Tendon and Ligament Injuries
About tendons and ligaments
- A tendon is made of fibrous connective tissue and attach muscles to bones. The primary function of a tendon is to transmit the mechanical force of muscle contraction to the bones. In other words, a tendon serves to move the bone to which it is attached. With advanced age, tendons become more prone to degeneration followed by injuries. Tendon repair often requires lengthy rehabilitation, especially in the elderly.
- A ligament is made of fibrous connective tissue that attaches bones to bones and bone to cartilage, and usually holds together structures. The primary function of ligaments is to provide joint stability and maintain joint position. Think of the main knee ligaments – the anterior and posterior cruciate ligaments. They connect the thigh bone to the shin bone and keep the knee stable so you can walk and support your weight.
About Soft Tissue injuries
Tendons and ligaments are soft tissues. There are two categories of soft tissue injuries: Acute and overuse injuries. Acute injuries involve trauma, while chronic injuries result from overuse and repetitive motions that occur so regularly that they can cause bursitis and tendonitis.
Many acute soft tissue injuries of ligaments and tendons can be treated conservatively with rest, ice, compression, elevation and over the counter anti-inflammatory medications, bracing, and physical therapy. The most severe strains and sprains may require surgical repair.
What are common types of tendon and ligament injuries?
Tendons and ligaments in the upper and lower limbs are some of the most common sites for musculoskeletal injuries during physical activity including sports and in laborers such as painters, and gardeners who perform repetitive motions.
About Ligament Sprains
A sprain is a stretching or tearing of the ligament. The severity of the sprain is graded depending on the level of damage.
- A first-degree sprain is a stretched ligament causing microscopic damage but no instability.
- A second-degree sprain is a partial tear of the ligament with symptoms and only mild instability.
- A third-degree sprain is a complete tear of the ligament. A severe sprain can be confused with a fracture. A ligament tear can occur in the middle of the ligament or at one end where it attaches to bone. If the tear is at the bone it can cause an avulsion fracture, an injury that tears a piece of bone torn off with the ligament.
What causes a ligament sprain?
Sprains are usually caused by forcing the joint out of its normal range of motion which stretches the ligaments too severely.
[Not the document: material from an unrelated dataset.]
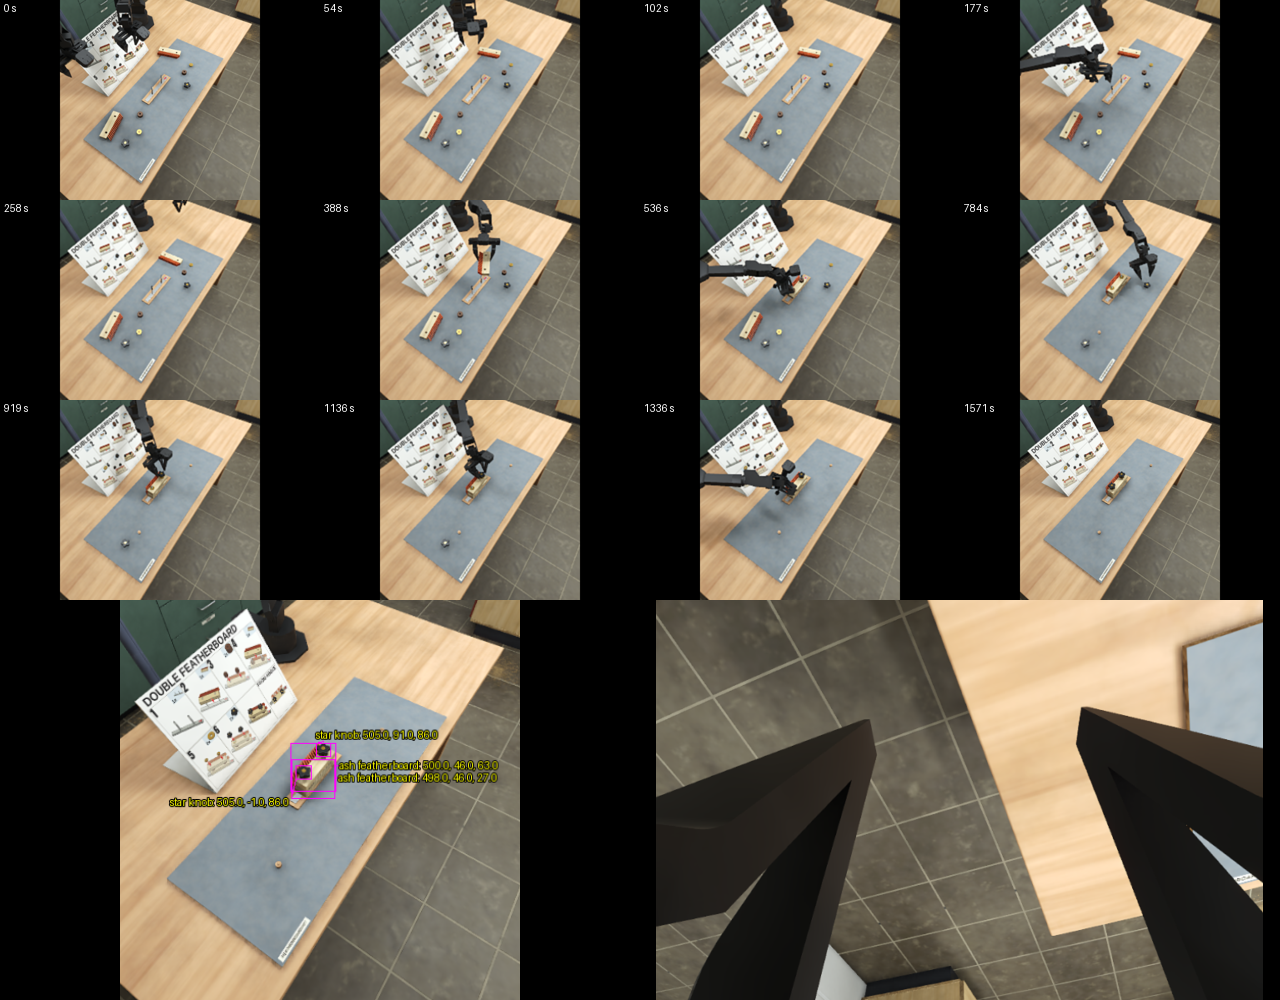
Sprains are often the result of a trauma like a fall or a sports injury that forces a joint out of its normal range such as twisted ankle from walking on an uneven surface, or sudden changes in direction with the foot planted.
What are the symptoms of a ligament sprain?
Ligament sprains typically affect the ankle, knee, and wrist. Symptoms of a ligament sprain include pain, swelling and bruising and commonly affect the ankle, knee, and wrist. Other symptoms include stiffness, reduced range of motion, inability to bear weight or use the joint normally, and hearing or sensing a pop at the time of the injury.
Common ligament sprains
- Injuries to knee ligaments including the anterior cruciate ligament (ACL).
- The ankle is one of the most commonly sprained joints.
- Wrist sprains happen for all sorts of reasons, from sports like skateboarding and gymnastics, to slipping and falling and reaching out to stop yourself.
About Muscle and Tendon Strains
Tendons suffer strains. A strain is a twist, pull or tear of a muscle or tendon. Strains typically occur at the junction where the muscle and the tendon meet. A strain is commonly called a pulled muscle. The legs, ankles, hands, and elbows are common sites of strain injuries. The most common type of injury to tendons is tendonitis, an overuse injury. It is characterized by activity-related pain, local tenderness and decreased strength and movement.
What causes strains?
Strains often occur during sports like soccer but can also occur from repetitive motions as are found in tennis and golf, or from lifting a heavy object including weightlifting, slip and falls, running, jumping, and throwing.
What are the symptoms of a strain?
Strains can be a mild stretch or a partial or complete tear. Symptoms include loss of function, pain and tenderness, swelling, bruising, cramping, muscle weakness and reduced range of motion. Strains typically occur in the low back, groin, calf, and in the hamstring muscles on the back of the thigh.
What are some common tendon strains?
- Achilles tendonitis is the most common tendon strain. The Achilles tendon connects your calf muscle to the heel of your foot. A complete rupture of the Achilles tendon may cause severe pain and makes it impossible to walk.
- Wrist tendonitis is inflammation of the tendons that connect the bones of the lower arm to the bones in the fingers. This affects the ability to grip objects and move the fingers.
- Tennis or Golfer’s elbow is tendonitis of the forearm muscles that attach to outside or inside of the elbow.